As of January 31, 2023, the Company had United States federal NOLs of approximately $131 million. The Plan is similar to the Company’s previous Tax Benefits Preservation Plan, as amended, dated March 4, 2019, by and between the Company and Computershare Inc., as rights agent, which expired on March 4, 2022.
The Company’s use of its NOLs could be substantially limited if the Company experiences an “ownership change” as defined in Section 382 of the Internal Revenue Code, as amended (“Section 382”). In general, an ownership change would occur if one or more of the Company’s stockholders who are deemed to be “5% shareholders” under Section 382 collectively increase their aggregate ownership of the Company’s common stock (the “Common Stock”) by more than 50 percentage points over the lowest percentage owned by such stockholders at any time within a rolling three-year period.

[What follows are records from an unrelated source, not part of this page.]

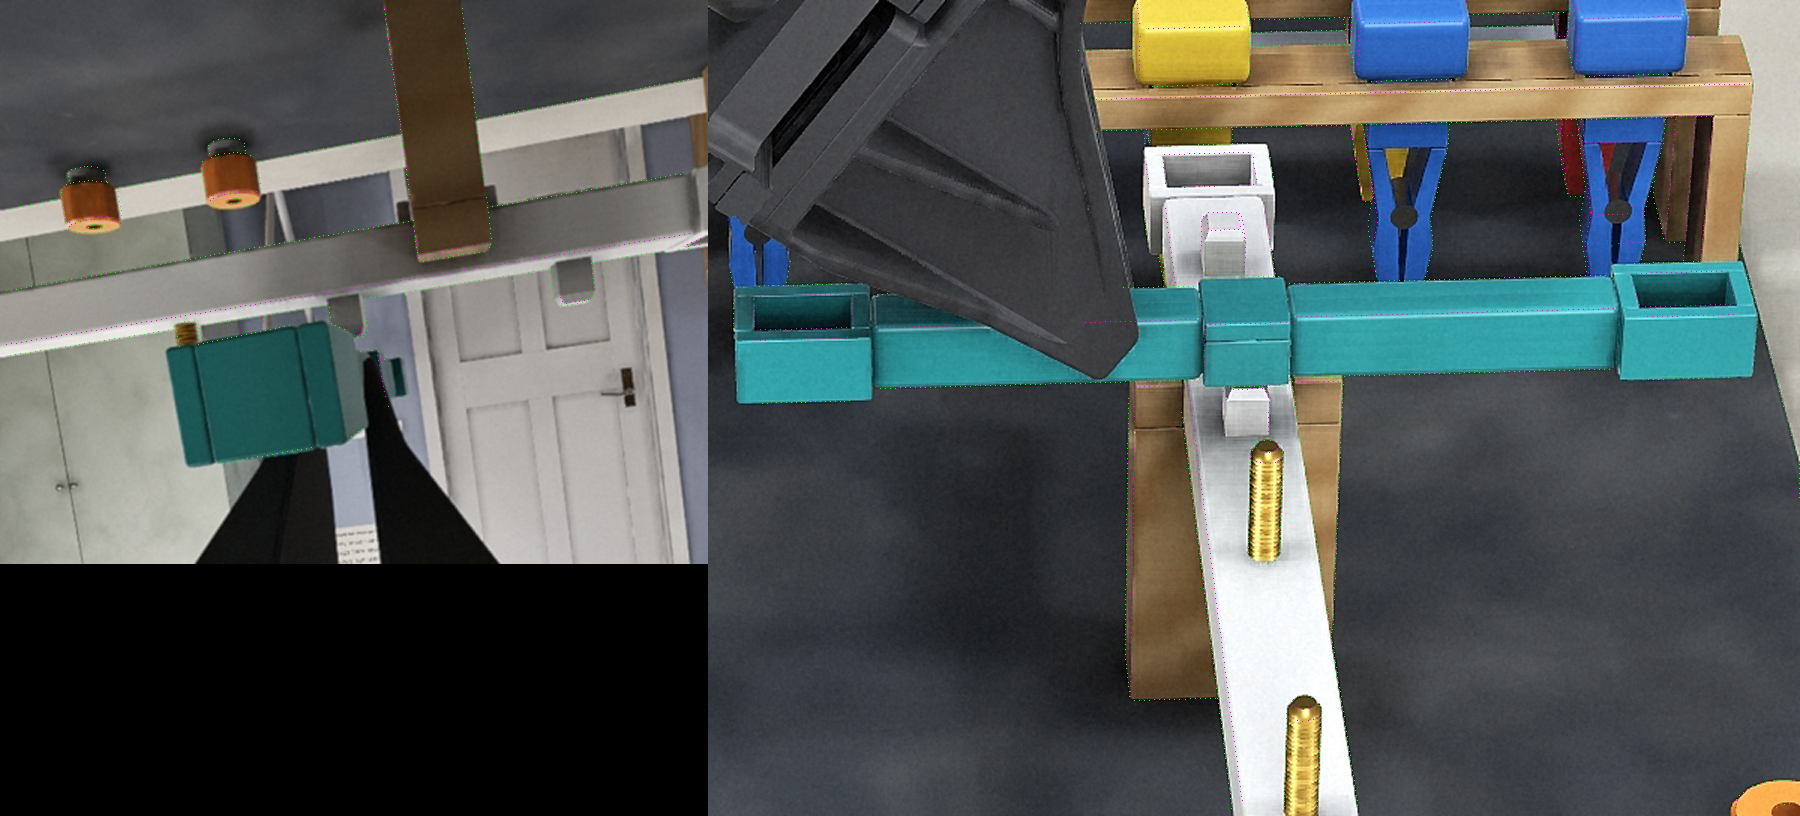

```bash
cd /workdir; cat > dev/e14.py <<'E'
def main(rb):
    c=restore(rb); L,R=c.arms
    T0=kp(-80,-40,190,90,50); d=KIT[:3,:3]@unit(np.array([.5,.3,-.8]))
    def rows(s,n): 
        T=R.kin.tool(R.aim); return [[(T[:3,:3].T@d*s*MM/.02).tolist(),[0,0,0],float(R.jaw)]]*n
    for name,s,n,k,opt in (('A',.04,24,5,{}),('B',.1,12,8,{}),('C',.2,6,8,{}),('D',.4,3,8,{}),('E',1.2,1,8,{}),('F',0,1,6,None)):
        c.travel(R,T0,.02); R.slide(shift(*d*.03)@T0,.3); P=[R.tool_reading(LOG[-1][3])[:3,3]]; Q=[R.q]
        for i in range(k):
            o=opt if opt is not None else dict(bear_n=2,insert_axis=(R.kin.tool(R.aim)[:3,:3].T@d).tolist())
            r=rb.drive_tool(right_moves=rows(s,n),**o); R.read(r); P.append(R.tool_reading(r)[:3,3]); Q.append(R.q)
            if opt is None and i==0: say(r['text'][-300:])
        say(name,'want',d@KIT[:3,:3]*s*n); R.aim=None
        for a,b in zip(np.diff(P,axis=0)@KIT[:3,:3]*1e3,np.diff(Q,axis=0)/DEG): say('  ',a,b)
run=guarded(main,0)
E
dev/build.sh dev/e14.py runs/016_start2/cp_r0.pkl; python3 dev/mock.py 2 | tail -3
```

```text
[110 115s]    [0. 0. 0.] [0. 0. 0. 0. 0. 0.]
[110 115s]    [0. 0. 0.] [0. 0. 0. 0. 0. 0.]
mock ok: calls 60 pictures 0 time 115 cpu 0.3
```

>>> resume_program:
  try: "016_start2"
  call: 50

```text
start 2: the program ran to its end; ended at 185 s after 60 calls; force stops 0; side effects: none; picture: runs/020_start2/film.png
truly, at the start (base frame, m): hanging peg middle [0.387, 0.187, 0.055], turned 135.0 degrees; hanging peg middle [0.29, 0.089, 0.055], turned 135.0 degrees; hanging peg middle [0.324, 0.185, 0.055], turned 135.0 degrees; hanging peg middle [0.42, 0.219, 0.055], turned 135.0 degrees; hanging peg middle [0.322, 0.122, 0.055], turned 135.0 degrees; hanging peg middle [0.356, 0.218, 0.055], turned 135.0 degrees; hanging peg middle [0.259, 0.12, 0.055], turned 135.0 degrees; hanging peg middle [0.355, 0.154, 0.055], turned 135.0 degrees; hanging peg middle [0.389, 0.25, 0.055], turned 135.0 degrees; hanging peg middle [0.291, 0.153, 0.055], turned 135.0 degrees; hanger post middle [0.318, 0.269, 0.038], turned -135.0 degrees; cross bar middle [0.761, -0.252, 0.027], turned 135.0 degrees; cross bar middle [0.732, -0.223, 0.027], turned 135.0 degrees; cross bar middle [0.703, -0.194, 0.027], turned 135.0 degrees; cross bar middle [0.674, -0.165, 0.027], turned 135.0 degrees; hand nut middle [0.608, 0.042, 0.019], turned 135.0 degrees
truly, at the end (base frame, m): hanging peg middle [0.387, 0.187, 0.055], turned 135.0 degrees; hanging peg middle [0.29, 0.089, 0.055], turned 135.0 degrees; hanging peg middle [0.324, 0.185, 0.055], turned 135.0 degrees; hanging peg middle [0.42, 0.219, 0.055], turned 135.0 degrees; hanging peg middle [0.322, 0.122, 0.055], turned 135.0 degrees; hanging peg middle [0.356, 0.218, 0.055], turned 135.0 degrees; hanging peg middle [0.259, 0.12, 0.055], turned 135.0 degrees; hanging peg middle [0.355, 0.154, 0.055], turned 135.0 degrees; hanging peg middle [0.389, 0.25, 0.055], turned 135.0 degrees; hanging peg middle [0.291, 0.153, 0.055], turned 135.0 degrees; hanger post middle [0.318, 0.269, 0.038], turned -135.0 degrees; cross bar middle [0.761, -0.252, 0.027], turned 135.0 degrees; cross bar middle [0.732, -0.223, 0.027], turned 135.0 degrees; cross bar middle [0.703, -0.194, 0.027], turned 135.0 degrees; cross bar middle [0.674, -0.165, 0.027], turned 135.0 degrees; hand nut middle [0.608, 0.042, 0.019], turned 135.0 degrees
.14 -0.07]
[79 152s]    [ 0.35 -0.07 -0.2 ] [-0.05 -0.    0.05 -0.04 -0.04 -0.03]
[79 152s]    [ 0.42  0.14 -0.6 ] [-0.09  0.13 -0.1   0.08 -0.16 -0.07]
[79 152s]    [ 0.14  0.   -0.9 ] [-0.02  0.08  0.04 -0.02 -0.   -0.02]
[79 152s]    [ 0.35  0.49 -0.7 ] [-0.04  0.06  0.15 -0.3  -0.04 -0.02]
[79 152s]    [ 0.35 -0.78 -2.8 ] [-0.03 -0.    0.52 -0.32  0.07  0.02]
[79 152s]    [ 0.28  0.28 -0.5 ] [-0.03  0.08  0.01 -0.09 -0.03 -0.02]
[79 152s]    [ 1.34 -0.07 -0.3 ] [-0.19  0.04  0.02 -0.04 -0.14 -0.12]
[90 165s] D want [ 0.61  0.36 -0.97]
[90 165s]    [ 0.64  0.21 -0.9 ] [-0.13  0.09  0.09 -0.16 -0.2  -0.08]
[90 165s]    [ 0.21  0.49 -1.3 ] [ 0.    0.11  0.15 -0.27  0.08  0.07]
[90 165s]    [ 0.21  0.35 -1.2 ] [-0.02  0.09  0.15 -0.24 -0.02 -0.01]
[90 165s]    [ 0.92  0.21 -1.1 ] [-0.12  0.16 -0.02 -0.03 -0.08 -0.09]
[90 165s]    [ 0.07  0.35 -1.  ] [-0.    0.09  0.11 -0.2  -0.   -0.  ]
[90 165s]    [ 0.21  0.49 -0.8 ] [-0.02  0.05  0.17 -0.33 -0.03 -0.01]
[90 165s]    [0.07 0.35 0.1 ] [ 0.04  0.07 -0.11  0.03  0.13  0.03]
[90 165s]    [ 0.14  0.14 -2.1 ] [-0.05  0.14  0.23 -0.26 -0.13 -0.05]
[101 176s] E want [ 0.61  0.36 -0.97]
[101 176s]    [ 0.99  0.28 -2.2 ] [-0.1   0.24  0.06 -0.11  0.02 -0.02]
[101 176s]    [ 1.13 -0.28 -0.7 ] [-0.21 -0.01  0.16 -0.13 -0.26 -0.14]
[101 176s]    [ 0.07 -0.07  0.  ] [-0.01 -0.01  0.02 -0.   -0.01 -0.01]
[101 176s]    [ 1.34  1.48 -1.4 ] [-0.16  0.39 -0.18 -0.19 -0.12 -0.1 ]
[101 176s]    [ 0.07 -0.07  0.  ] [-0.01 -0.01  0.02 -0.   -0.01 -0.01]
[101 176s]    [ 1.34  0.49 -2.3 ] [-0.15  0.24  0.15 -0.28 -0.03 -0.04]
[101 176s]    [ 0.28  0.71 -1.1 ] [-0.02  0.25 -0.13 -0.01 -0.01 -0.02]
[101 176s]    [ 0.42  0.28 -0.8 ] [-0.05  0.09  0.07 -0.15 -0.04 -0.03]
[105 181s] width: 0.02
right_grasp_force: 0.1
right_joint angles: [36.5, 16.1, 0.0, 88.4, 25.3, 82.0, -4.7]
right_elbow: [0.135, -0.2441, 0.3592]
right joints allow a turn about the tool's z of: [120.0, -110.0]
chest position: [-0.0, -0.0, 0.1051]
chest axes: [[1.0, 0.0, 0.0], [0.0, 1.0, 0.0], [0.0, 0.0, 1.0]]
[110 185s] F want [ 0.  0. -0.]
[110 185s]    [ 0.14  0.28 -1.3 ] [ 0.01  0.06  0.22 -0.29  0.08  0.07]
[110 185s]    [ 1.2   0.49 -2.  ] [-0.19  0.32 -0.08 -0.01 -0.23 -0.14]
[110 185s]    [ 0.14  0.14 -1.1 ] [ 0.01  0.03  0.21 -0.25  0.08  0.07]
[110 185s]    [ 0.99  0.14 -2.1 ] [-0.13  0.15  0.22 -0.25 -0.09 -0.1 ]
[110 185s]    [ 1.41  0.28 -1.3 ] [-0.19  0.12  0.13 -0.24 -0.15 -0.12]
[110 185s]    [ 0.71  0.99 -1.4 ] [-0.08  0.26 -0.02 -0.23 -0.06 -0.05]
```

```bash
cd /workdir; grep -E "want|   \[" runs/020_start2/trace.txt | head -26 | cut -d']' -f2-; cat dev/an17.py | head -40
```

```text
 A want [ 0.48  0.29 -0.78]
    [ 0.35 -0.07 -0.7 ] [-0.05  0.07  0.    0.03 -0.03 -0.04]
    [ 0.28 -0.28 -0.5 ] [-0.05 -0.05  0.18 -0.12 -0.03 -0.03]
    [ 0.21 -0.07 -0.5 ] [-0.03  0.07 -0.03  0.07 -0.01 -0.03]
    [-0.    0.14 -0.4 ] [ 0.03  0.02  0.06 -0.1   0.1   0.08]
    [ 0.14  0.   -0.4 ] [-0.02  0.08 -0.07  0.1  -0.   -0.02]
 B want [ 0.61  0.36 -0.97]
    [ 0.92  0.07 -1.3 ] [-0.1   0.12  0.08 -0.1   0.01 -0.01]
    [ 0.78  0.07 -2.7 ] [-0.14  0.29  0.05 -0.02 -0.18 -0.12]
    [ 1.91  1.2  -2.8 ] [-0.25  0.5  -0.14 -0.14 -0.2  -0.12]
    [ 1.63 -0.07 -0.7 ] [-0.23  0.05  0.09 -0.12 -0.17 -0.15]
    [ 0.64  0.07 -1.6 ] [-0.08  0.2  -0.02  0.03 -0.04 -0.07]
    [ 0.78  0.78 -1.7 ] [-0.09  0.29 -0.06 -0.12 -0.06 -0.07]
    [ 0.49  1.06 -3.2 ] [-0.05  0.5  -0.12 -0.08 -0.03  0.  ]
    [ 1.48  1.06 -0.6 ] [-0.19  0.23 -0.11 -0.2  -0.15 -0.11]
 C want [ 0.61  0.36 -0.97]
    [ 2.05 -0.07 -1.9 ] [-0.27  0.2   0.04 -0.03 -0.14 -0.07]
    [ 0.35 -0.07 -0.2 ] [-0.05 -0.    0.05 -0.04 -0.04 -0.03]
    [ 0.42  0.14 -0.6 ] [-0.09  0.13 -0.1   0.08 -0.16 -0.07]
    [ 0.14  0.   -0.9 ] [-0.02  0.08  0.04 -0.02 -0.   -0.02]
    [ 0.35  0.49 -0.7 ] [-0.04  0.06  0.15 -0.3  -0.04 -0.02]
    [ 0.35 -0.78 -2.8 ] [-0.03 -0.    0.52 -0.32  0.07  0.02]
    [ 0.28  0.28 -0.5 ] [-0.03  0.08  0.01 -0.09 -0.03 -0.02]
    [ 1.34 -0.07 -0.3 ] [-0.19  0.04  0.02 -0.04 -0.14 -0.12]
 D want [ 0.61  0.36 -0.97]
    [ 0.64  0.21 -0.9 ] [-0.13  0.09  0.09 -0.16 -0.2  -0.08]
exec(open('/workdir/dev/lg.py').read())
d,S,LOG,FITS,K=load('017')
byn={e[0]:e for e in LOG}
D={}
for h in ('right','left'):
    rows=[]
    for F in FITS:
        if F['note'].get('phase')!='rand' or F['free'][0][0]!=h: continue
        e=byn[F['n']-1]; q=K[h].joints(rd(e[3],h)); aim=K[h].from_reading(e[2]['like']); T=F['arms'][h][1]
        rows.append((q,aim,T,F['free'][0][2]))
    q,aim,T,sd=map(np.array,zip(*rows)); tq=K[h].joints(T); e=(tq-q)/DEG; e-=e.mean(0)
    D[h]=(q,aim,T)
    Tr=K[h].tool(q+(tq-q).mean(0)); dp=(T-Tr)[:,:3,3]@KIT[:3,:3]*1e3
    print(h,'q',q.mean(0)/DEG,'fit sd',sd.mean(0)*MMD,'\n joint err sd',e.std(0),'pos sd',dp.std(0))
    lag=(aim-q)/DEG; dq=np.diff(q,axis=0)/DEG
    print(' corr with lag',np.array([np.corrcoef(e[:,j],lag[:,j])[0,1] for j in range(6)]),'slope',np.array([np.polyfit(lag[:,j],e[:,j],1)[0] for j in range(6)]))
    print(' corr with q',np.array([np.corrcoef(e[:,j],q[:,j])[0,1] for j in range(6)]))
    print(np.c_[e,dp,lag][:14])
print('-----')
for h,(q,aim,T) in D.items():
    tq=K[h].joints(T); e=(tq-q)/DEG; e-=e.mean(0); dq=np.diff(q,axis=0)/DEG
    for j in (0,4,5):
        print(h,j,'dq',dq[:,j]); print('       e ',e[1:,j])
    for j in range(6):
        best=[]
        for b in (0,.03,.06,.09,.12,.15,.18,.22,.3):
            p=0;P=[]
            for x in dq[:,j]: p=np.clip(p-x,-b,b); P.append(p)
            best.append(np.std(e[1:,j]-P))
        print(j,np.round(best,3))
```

In connection with the adoption of the Plan, on August 16, 2023, the Board declared a dividend of one preferred share purchase right (a “Right”) on each outstanding share of Common Stock to holders of record as of the close of business on August 15, 2023 (the “Record Date”). Shares of Common Stock issued after the Record Date will be issued together with the Rights.
While the Plan is in effect, the Rights will become exercisable on the tenth business day subsequent to the date any person or group becomes an “Acquiring Person” under the Plan by acquiring beneficial ownership of 4.9% or more of Common Stock then outstanding or commences or announces an intention to commence a tender or exchange offer pursuant to which such person or group will become an Acquiring Person, without approval from the Board or without meeting certain customary exceptions. Stockholders already owning 4.9% or more of the outstanding Common Stock as of the time of the first public announcement of the Plan will only become Acquiring Persons if they acquire an additional 4.9% or more of the outstanding Common Stock. In addition, in its discretion, the Board may exempt certain persons whose acquisition of Common Stock is determined by the Board not to jeopardize the Company’s ability to utilize the NOLs.
Upon becoming exercisable, the Rights would entitle the holders thereof (other than the Rights held by the Acquiring Person, which will become null and void) to purchase additional shares of Common Stock at a significant discount, resulting in significant dilution to the economic interest and voting power of the Acquiring Person.
The Rights will expire on August 16, 2024. The Rights may also expire on an earlier date upon the occurrence of certain other events specified in the Plan, including (i) the date on which the Rights are redeemed or exchanged under the Plan, (ii) the determination by the Board that the Plan is no longer necessary to preserve the NOLs or a reorganization of the Company resulting in stock transfer restrictions that provide protection for the NOLs similar to that provided by the Plan, (iii) the repeal of Section 382 or (iv) the first day of a taxable year that the Board determines that none of NOLs may be carried forward.
Subject to customary limitations, the Plan may be amended, redeemed or terminated by the Board at any time prior to being triggered or its expiration.
Additional details regarding the Plan are contained in a Current Report on Form 8-K to be filed by SeaChange with the U.S. Securities and Exchange Commission (the “SEC”).